During WW2, Kogan was in touch with a number of personalities in Japan, most notably with Yasue Norihiro, a colonel with the Japanese Army's intelligence services and one of the initiators of the "Fugu Plan" of re-settling European Jews in the Japanese-occupied Manchuria. Kogan's archives, known as "Kogan's Papers", contain valuable materials from Japanese sources that relate to the development of the relationship between the Jews and
the Japanese during WW2.

Michael Kogan passed away while on a visit to Los Angeles in 1984.
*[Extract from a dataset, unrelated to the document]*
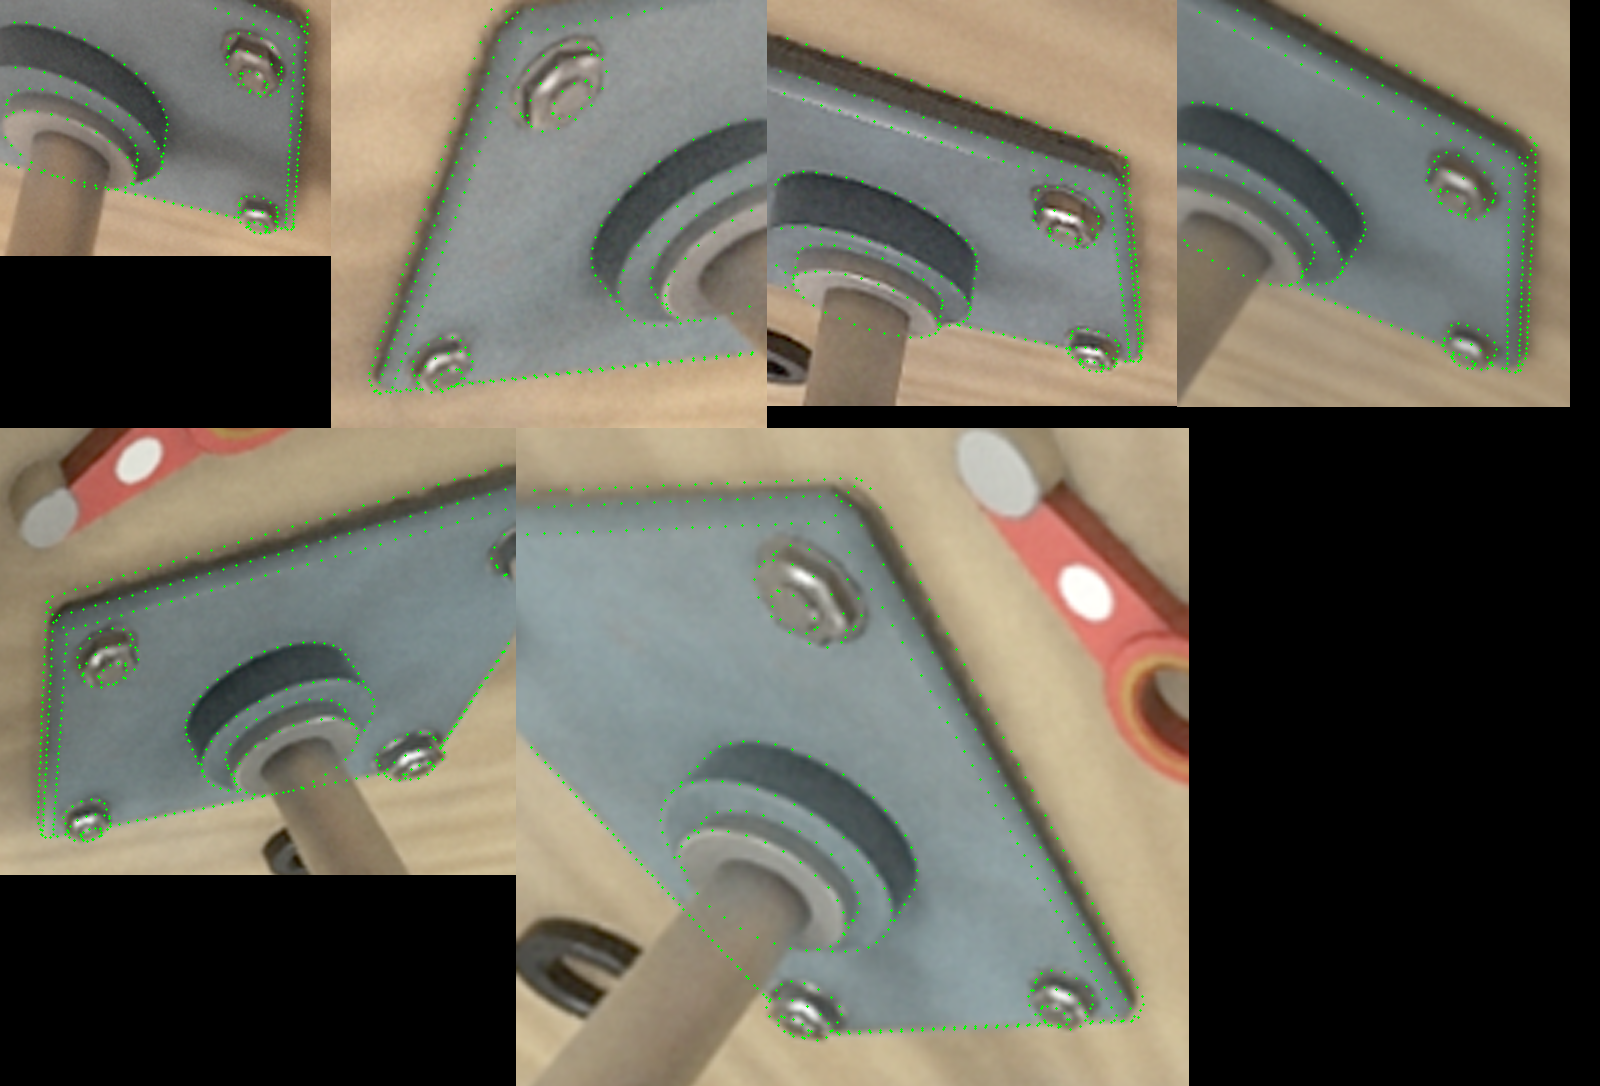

His widow Asya Kogan nee Kachanovsky (1924-2013) was a major donor to Shamir Medical Center (Assaf Harofeh) in Israel.

Benno Moiseiwitsch

Benno Moiseiwitsch (1890-1963), pianist, born in Odessa, Ukraine (then part of the Russian Empire). He won the Anton Rubinstein Prize at the Odessa Academy at the age of nine. Later he studied with Theodor Leschetizky in Vienna. Moiseiwitsch went to England with his family when he was a boy and in 1908, he made his debut there. From 1919 he was a frequent guest pianist with major European and American orchestras. He mastered a wide repertoire and was considered a noted interpreter of romantic music, especially of Chopin. He died in London, England.

Yefim Ladizhinsky
Yefim Ladizhinsky studied painting in Bershadsky's studio and at the Academy of Fine Arts in Odessa. From 1931 he lived chiefly in Moscow, where he worked as a set designer. Starting in the mid-1960s he devoted most of his time to painting. He immigrated to Israel in 1978, after destroying some 2,000 of his works because he could not amass the sum required to take them out of the Soviet Union. The loss of his work and the crisis of migration affected him gravely, leading to his suicide three years later.
A master of diverse painting and drawing techniques, Ladizhinsky worked in several styles during the course of his career. It was in Moscow in 1968 that he began the series "Growing Up in Odessa," and he continued working on it after his arrival in Jerusalem.
Ladizhinsky's one-man shows included the Theater Guild (1962) and Artists' House (1969) in Moscow; the Israel Musem (1980) and Artists' House (1982) in Jerusalem; the University Gallery (1980) and the Mane Katz Museum (1996) in Haifa; in Ein Harod Museum of Art (1982); and the Barbican Centre, London (1992).